Lambert v. Holder et al (PLR2)
MEMORANDUM OPINION AND ORDER granting 33 Kelley's Motion to Dismiss and denying 45 Lambert's Motion to Amend. Count 5 of the complaint is DISMISSED with prejudice. Because Count 5 was the last remaining Count, this case is DISMISSED. Signed by District Judge Pamela L Reeves on January 19, 2017. (AYB)
UNITED STATES DISTRICT COURT
EASTERN DISTRICT OF TENNESSEE
MEMORANDUM OPINION AND ORDER
Before the Court are two motions. First is Patrick Kelley’s motion to dismiss Richard Lambert’s
claim against him. [D. 33]. Second is Lambert’s motion to amend his complaint. [D. 45]. For the
following reasons, the motion to dismiss is granted and the motion to amend is denied.
Richard Lambert was an FBI agent 1989–2012. In 2002, he was placed in charge of the
FBI’s investigation into the post-9/11 anthrax attacks. Lambert found his efforts marked by intransigence, apathy, and error from all sides. He summarized these problems in a July 2006 report that
he sent to the FBI’s Deputy Director. Lambert left the investigation around that time.
During the investigation, the Government named Steven Hatfill as a person of interest. He
responded by suing the Government in D.C. federal court. During discovery, Hatfill’s attorney
acquired several emails written by Lambert detailing his complaints about the anthrax investigation. And when Hatfill’s lawyer deposed Lambert, further complaints came out.
Hatfill’s attorney then approached CBS about bringing to light the problems with the anthrax investigation. In April 2008, 60 Minutes aired an episode that used Lambert’s emails and
deposition testimony to reveal those problems. It led to public and congressional backlash
against the FBI.
Lambert kept working for the FBI until he retired in 2012. He soon took a job as Senior
Counterintelligence Officer for the Department of Energy Oak Ridge Counterintelligence Field
Office. In this role, Lambert acted as the go-between for the FBI and UT-Battelle, the company
that runs Oak Ridge National Laboratory. A staggering tangle of laws, regulations, and presidential decrees governed the public-private nature of Lambert’s new job.

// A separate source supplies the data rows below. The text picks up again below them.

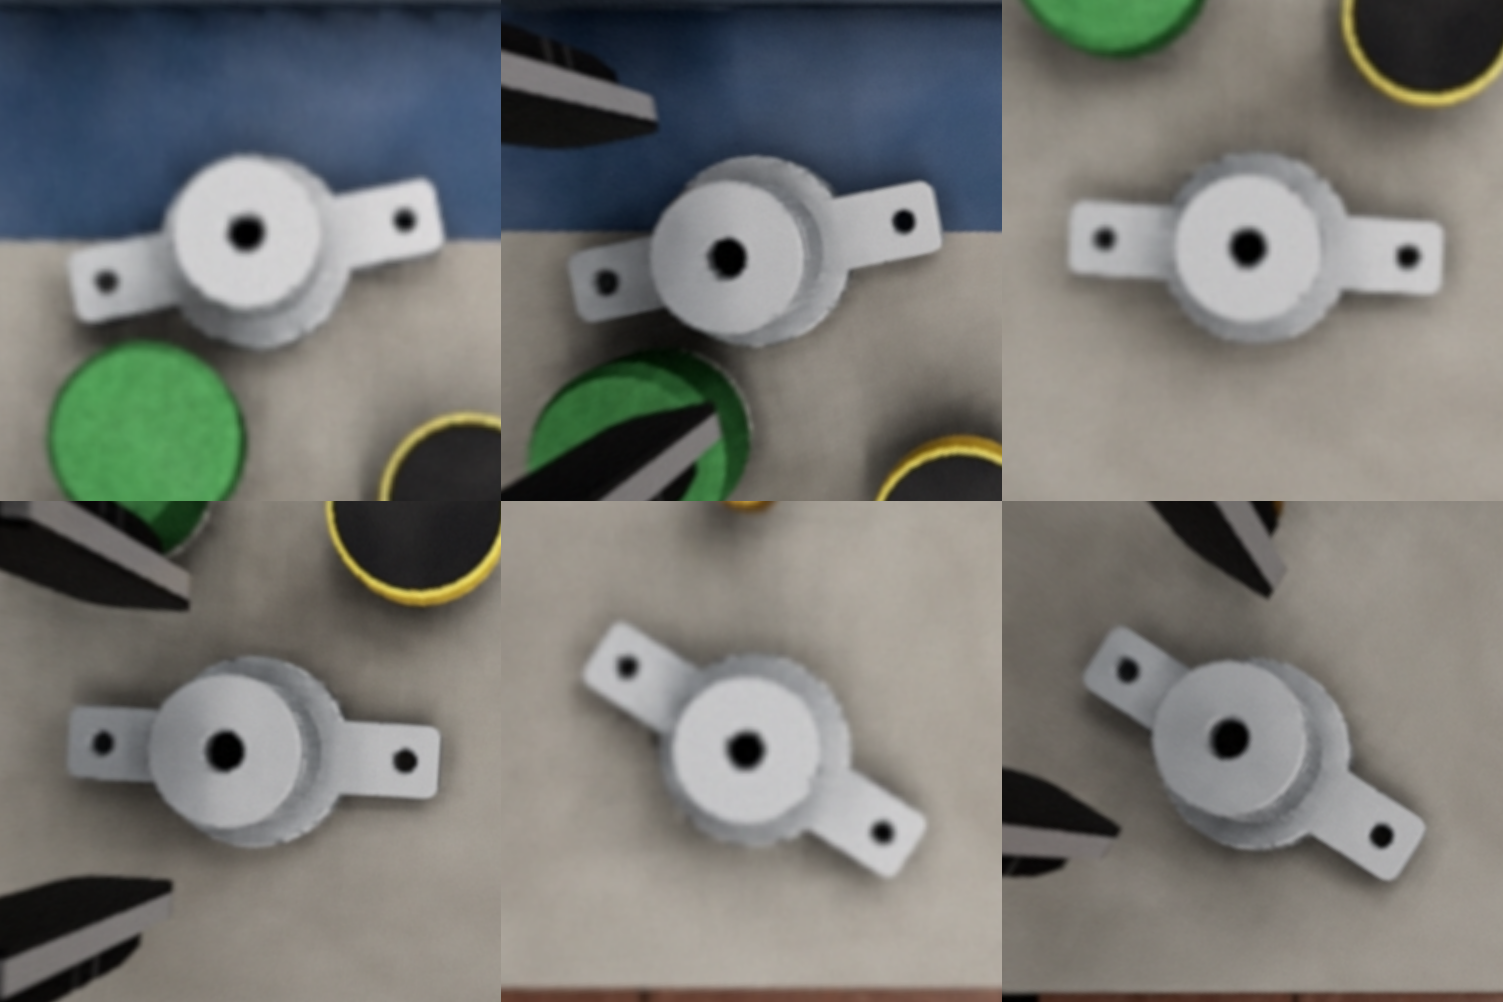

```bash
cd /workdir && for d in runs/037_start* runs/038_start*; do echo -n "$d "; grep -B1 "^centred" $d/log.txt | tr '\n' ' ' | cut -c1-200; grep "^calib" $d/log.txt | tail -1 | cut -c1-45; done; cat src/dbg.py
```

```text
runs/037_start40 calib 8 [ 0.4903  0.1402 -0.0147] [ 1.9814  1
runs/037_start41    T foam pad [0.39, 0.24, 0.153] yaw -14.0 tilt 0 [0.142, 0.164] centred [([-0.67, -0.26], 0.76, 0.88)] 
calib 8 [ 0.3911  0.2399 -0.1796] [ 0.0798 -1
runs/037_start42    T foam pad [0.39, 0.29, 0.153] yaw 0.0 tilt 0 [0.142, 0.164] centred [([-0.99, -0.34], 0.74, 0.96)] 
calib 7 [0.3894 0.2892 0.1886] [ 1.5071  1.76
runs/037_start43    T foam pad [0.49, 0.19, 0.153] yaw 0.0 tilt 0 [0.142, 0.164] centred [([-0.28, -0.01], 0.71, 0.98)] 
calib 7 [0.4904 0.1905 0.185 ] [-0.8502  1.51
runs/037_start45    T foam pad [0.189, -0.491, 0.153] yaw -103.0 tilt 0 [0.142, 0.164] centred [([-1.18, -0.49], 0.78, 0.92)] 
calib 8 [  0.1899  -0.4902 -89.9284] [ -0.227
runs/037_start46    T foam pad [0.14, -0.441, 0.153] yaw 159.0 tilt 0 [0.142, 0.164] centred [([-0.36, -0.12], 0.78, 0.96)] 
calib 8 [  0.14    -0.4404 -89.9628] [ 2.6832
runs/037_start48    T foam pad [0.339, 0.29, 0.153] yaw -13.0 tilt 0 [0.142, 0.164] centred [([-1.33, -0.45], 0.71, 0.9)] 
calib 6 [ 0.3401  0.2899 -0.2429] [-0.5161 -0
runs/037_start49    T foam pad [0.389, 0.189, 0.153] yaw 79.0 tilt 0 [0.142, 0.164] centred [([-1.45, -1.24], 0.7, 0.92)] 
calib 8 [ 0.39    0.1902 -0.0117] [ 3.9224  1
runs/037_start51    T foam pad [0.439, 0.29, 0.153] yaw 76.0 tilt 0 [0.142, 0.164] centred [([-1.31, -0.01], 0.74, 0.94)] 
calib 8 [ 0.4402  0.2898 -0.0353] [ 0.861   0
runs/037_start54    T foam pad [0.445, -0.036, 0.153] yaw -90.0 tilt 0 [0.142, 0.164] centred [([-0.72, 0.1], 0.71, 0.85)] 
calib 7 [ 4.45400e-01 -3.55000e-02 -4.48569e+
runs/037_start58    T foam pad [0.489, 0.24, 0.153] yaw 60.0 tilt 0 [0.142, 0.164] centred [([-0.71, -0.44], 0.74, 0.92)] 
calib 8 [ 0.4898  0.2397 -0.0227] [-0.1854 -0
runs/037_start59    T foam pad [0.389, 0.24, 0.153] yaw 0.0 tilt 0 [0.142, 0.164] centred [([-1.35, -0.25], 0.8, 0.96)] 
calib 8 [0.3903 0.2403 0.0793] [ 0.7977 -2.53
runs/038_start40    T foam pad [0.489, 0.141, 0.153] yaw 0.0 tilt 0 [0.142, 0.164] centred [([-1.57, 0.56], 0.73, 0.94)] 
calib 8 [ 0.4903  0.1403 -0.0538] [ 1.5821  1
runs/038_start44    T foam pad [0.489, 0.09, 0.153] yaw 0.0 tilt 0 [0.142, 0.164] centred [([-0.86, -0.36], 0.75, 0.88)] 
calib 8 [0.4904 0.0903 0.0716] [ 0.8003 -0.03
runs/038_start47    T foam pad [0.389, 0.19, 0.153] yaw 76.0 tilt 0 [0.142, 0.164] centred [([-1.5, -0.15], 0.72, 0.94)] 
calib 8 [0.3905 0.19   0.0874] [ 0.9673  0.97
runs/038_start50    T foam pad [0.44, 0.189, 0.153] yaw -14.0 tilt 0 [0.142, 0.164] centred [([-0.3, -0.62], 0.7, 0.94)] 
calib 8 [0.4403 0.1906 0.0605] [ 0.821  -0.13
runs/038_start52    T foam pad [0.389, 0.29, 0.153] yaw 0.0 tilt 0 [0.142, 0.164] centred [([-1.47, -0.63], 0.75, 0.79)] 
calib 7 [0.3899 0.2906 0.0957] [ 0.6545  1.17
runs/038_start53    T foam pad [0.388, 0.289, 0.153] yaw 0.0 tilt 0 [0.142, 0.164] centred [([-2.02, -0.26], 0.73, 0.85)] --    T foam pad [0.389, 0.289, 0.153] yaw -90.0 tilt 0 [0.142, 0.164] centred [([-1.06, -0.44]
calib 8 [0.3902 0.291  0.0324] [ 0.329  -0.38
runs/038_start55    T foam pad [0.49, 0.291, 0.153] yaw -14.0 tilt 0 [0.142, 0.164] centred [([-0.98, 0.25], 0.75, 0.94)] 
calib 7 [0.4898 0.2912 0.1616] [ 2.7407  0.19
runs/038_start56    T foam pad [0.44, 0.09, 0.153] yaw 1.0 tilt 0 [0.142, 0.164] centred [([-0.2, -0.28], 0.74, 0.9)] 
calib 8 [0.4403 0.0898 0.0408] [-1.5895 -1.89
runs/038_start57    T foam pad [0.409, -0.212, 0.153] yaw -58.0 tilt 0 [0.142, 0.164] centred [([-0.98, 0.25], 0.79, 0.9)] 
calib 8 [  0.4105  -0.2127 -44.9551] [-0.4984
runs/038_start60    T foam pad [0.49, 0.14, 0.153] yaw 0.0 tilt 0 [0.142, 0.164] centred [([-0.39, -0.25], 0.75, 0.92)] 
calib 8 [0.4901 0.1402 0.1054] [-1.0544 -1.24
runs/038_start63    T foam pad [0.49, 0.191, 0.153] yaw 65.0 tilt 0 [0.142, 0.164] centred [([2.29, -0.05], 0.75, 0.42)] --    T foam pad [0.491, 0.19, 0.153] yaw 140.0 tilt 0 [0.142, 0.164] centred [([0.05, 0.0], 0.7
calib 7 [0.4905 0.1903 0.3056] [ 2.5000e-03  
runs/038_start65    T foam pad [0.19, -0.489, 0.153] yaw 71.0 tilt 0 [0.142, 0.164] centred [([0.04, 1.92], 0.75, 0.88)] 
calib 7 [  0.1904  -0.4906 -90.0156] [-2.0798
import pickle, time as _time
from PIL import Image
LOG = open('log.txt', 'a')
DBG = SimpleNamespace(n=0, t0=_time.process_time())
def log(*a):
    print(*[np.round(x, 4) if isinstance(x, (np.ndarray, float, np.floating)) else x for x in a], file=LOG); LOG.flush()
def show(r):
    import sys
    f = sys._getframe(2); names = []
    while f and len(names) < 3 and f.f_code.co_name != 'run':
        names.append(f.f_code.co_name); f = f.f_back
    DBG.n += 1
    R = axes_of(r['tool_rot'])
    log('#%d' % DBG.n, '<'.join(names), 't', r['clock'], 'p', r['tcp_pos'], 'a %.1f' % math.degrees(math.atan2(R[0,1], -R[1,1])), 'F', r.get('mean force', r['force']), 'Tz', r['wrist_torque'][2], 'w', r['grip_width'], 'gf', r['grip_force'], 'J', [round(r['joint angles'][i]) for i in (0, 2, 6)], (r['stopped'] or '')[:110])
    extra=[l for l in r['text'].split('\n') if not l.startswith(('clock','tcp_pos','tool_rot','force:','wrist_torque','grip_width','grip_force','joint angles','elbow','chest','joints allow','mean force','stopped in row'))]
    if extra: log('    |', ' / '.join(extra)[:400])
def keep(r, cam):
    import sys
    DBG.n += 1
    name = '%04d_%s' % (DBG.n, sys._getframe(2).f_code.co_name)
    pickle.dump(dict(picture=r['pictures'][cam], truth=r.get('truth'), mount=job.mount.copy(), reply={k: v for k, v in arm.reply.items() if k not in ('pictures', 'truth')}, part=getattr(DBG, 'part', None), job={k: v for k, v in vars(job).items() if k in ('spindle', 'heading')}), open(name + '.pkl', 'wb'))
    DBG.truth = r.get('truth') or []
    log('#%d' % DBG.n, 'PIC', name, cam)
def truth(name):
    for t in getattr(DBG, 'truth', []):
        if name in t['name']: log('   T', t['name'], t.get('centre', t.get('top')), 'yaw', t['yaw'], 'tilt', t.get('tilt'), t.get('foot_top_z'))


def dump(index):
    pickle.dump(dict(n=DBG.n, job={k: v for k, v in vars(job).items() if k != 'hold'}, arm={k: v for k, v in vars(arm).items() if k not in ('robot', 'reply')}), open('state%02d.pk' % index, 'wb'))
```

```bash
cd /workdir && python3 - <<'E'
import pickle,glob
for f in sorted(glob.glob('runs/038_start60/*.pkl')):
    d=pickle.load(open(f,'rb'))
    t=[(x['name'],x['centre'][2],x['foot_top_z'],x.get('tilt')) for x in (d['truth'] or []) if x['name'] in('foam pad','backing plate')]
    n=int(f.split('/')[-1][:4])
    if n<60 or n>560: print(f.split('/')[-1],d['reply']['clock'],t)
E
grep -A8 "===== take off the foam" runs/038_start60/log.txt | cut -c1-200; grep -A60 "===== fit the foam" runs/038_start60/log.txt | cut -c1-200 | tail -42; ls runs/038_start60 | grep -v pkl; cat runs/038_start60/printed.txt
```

On November 8, 2012, Lambert received an email from Patrick Kelley, an FBI attorney
and ethics official. The email accused Lambert of violating 18 U.S.C. § 207(c), which bars some
former federal employees from contacting current ones for a year after leaving their jobs. The
email found its way into the hands of the FBI and UT-Battelle. On June 10, 2013, UT-Battelle
fired Lambert and his security clearance was revoked. Lambert alleges that the email was retaliation for his role in shedding light on the troubled anthrax investigation.
On April 2, 2015, Lambert filed a four-count complaint against the Attorney General, the
FBI Director, the Department of Justice, the FBI, unnamed DOJ and FBI officials, and Patrick
Kelley. A five-count amended complaint followed on June 2. This Court dismissed the first four
counts in February 2016, leaving only Lambert’s Bivens1 action against Kelley.
In November 2015, Kelley filed his motion to dismiss under Rule 12(b)(6). After fully
briefing that motion, Lambert moved to amend his complaint.
Bivens v. Six Unknown Named Agents, 403 U.S. 388 (1971) (allowing suits for damages against federal officials in
their personal capacities).
To survive a motion to dismiss under Rule 12(b)(6), the complaint must state a facially
plausible claim for relief. Ashcroft v. Iqbal, 556 U.S. 662, 678 (2009). To determine whether the
complaint states a facially plausible claim, the Court takes a two-step approach. Id. at 679. First,
it separates the complaint’s factual allegations from its legal conclusions. All factual allegations,
and only the factual allegations, are taken as true. Bell Atlantic Corp. v. Twombly, 550 U.S. 544,
Second, the Court asks whether these factual allegations amount to a plausible claim for
relief. Id. at 555. The allegations do not need to be highly detailed, but they must do more than
simply recite the elements of the offense. Id. Specifically, the complaint must plead facts permitting a reasonable inference that the defendant is liable for the alleged conduct. Id. If this is not
done, the claim will be dismissed. Id. at 570.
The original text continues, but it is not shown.